What is distributed tracing?
Distributed tracing is a technique for following a single request as it travels across multiple services, linking each step into one timeline of spans through a shared trace ID and propagated context.
Definition
In a microservices or distributed system, a single user action — say, a checkout — may touch a dozen services before returning a response. Distributed tracing stitches that whole journey back together. When the request enters the system it's assigned a unique trace ID; every service it passes through records a span (a timed unit of work) tagged with that trace ID and the parent span it came from. Collected together, those spans form one end-to-end trace.
The mechanism that makes this work is context propagation: as a request crosses a service boundary (an HTTP call, a message on a queue), the trace context — the trace ID and current span ID — is passed along, typically in headers following the W3C Trace Context standard. The receiving service reads that context, creates a child span, and continues the chain. Without propagation each service would produce isolated, unconnectable spans.
Anatomy of a trace
A trace is a tree of spans connected by propagated context, usually visualized as a waterfall.
Trace
The complete record of one request's path through the system, identified by a single trace ID and made up of all the spans it generated.
Span
A single timed operation — a database query, an API call, a handler — with a start time, duration, attributes, and a link to its parent span.
Parent & child spans
Spans form a tree: a parent span (e.g. the incoming request) contains child spans for the downstream work it triggered, showing causality and nesting.
Context propagation
Passing the trace and span IDs across service boundaries, typically via W3C Trace Context headers, so independent services contribute to the same trace.
The waterfall view
Spans plotted on a timeline, revealing at a glance which step was slow, which ran in parallel, and where a failure cascaded through the request.
Why distributed tracing matters
In a monolith, a slow request lives in one process and one set of logs. In a distributed architecture, the same request fans out across services owned by different teams, and a single slow span deep in the chain can degrade the whole user experience. Logs alone can't connect those hops — they're separate streams with no shared thread. Distributed tracing supplies that thread, so a latency or error problem is attributable to a specific service and operation instead of being a system-wide mystery.
Tracing also reveals architecture you may not have on a diagram: which services actually call which, how deep your dependency chains run, and where retries or N+1 patterns quietly multiply work. That makes it indispensable both for debugging a specific incident and for understanding the real shape of a system as it evolves.
Distributed tracing with AllStak
AllStak ingests OTLP traces over HTTP, so you can instrument your services with OpenTelemetry and send spans straight to AllStak — no proprietary agent required. Traces are visualized as waterfalls where you can spot the slow or failing span, and because they share a platform with your errors and logs, you can pivot from a span to the exception or log line behind it.

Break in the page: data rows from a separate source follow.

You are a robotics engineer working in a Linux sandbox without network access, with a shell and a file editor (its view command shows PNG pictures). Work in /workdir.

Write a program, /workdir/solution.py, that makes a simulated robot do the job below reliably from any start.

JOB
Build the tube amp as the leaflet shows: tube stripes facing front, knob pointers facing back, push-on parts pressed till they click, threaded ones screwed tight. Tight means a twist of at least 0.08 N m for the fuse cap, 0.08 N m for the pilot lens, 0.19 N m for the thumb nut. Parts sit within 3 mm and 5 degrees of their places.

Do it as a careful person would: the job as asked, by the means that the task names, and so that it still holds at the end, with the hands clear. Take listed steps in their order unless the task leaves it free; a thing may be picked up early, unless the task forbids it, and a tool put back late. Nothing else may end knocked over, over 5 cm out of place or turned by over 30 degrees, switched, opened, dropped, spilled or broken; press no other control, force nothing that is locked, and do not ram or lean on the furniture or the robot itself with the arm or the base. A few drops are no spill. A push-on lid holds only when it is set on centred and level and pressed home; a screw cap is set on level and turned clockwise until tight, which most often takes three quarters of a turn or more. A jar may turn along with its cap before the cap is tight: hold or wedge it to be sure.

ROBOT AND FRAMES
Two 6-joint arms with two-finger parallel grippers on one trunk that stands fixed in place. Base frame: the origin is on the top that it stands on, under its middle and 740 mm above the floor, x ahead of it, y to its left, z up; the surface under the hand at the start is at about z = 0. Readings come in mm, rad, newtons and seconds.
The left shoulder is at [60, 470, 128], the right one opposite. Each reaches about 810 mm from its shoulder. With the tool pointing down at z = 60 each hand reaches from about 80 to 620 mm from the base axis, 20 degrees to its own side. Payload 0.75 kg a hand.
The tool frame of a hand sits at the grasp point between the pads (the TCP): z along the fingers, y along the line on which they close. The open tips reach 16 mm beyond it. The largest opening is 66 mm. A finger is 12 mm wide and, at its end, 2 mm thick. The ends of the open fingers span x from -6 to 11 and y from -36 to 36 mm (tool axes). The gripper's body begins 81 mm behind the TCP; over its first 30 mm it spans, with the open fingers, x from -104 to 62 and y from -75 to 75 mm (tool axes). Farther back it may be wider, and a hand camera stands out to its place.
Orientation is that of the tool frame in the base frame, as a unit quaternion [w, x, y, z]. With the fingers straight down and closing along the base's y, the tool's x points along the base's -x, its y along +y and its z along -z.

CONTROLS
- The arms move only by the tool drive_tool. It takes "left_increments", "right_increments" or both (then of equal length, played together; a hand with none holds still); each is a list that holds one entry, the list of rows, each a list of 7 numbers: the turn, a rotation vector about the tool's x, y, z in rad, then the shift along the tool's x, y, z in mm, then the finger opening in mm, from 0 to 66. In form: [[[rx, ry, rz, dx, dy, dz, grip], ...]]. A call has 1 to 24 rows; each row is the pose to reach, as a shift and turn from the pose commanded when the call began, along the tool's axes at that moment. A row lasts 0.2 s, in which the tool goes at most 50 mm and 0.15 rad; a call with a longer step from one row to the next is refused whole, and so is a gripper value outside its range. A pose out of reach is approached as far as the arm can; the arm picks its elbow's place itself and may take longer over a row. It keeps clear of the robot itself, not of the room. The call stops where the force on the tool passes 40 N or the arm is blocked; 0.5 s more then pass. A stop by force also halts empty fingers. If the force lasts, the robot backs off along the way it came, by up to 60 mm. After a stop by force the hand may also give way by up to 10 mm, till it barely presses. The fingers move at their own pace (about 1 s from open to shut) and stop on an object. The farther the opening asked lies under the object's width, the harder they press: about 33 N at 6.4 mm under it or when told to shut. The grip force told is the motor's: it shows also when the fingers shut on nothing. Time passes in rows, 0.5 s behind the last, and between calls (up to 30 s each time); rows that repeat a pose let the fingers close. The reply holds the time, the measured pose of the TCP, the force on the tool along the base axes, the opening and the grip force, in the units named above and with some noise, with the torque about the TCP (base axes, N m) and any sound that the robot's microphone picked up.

Frequently asked questions
What is distributed tracing?
It is a way to follow one request across many services by tagging each step with a shared trace ID and propagating context, then assembling the steps into a single end-to-end timeline of spans.
What is the difference between a trace and a span?
A span is one timed operation within a request; a trace is the full collection of spans for that request. Many spans, linked by parent-child relationships, make up a single trace.
What is context propagation?
It is the passing of trace and span identifiers across service boundaries — usually via W3C Trace Context HTTP headers — so spans created in different services connect into the same trace.
Is distributed tracing the same as APM?
They overlap but aren't identical. Distributed tracing is the technique of following requests across services; APM is the broader discipline of monitoring application performance, which often uses tracing as one of its data sources.